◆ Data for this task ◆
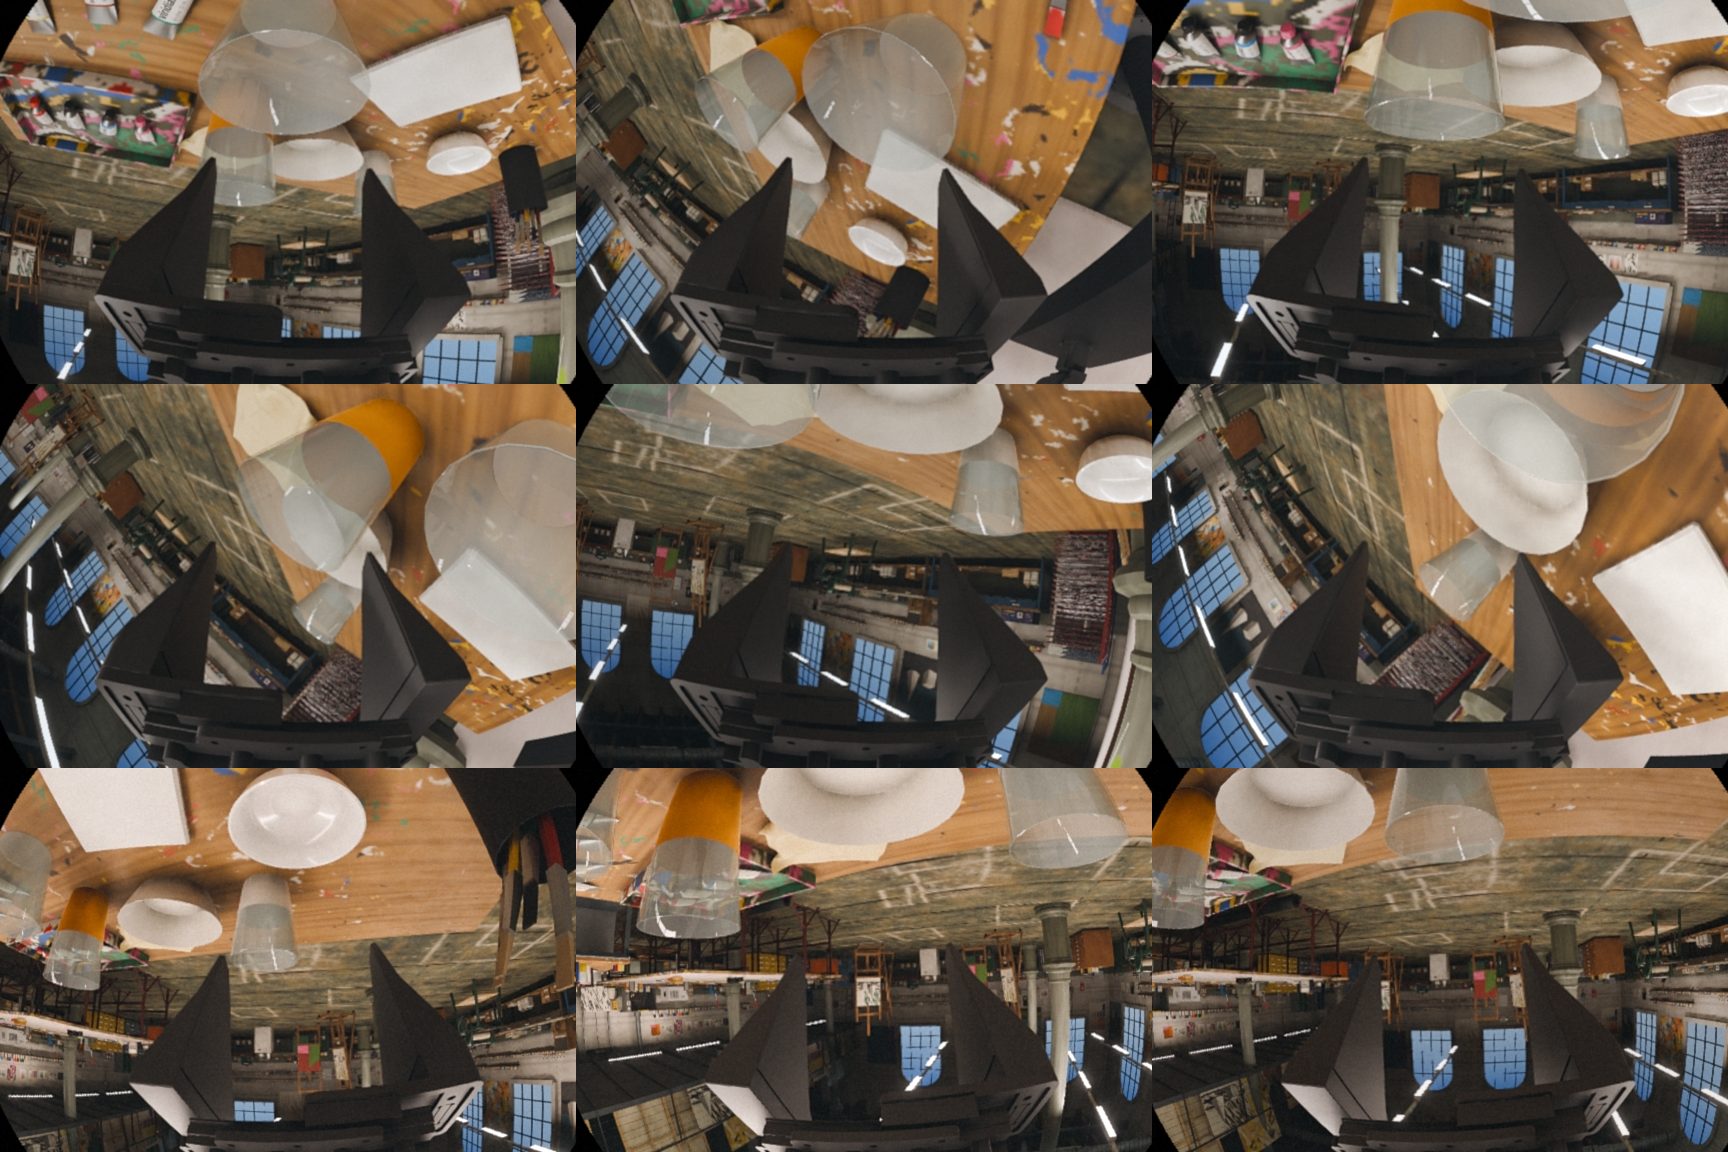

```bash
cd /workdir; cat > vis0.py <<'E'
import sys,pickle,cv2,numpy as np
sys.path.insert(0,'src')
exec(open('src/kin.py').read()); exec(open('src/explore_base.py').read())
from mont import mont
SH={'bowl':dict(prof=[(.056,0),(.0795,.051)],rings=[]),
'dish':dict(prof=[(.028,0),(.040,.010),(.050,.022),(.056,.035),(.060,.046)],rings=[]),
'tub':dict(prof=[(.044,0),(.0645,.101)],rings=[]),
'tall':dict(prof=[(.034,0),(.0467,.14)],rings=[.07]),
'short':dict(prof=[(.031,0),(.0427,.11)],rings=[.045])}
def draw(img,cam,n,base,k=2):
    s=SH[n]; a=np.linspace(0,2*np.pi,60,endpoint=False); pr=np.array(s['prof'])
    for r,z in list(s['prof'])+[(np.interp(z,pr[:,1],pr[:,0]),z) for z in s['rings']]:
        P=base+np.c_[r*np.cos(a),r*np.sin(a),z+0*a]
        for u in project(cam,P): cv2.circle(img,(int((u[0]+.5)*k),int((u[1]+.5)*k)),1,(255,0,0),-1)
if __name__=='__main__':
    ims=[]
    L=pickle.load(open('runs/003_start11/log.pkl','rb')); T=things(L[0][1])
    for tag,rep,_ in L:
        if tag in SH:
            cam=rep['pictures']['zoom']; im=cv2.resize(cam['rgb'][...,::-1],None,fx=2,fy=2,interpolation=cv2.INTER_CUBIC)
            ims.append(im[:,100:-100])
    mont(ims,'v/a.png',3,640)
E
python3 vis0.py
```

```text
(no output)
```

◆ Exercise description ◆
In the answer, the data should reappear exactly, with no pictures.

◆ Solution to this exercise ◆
```bash
cd /workdir; cat > vis0.py <<'E'
import sys,pickle,cv2,numpy as np
sys.path.insert(0,'src')
exec(open('src/kin.py').read()); exec(open('src/explore_base.py').read())
from mont import mont
SH={'bowl':dict(prof=[(.056,0),(.0795,.051)],rings=[]),
'dish':dict(prof=[(.028,0),(.040,.010),(.050,.022),(.056,.035),(.060,.046)],rings=[]),
'tub':dict(prof=[(.044,0),(.0645,.101)],rings=[]),
'tall':dict(prof=[(.034,0),(.0467,.14)],rings=[.07]),
'short':dict(prof=[(.031,0),(.0427,.11)],rings=[.045])}
def draw(img,cam,n,base,k=2):
    s=SH[n]; a=np.linspace(0,2*np.pi,60,endpoint=False); pr=np.array(s['prof'])
    for r,z in list(s['prof'])+[(np.interp(z,pr[:,1],pr[:,0]),z) for z in s['rings']]:
        P=base+np.c_[r*np.cos(a),r*np.sin(a),z+0*a]
        for u in project(cam,P): cv2.circle(img,(int((u[0]+.5)*k),int((u[1]+.5)*k)),1,(255,0,0),-1)
if __name__=='__main__':
    ims=[]
    L=pickle.load(open('runs/003_start11/log.pkl','rb')); T=things(L[0][1])
    for tag,rep,_ in L:
        if tag in SH:
            cam=rep['pictures']['zoom']; im=cv2.resize(cam['rgb'][...,::-1],None,fx=2,fy=2,interpolation=cv2.INTER_CUBIC)
            ims.append(im[:,100:-100])
    mont(ims,'v/a.png',3,640)
E
python3 vis0.py
```

```text
(no output)
```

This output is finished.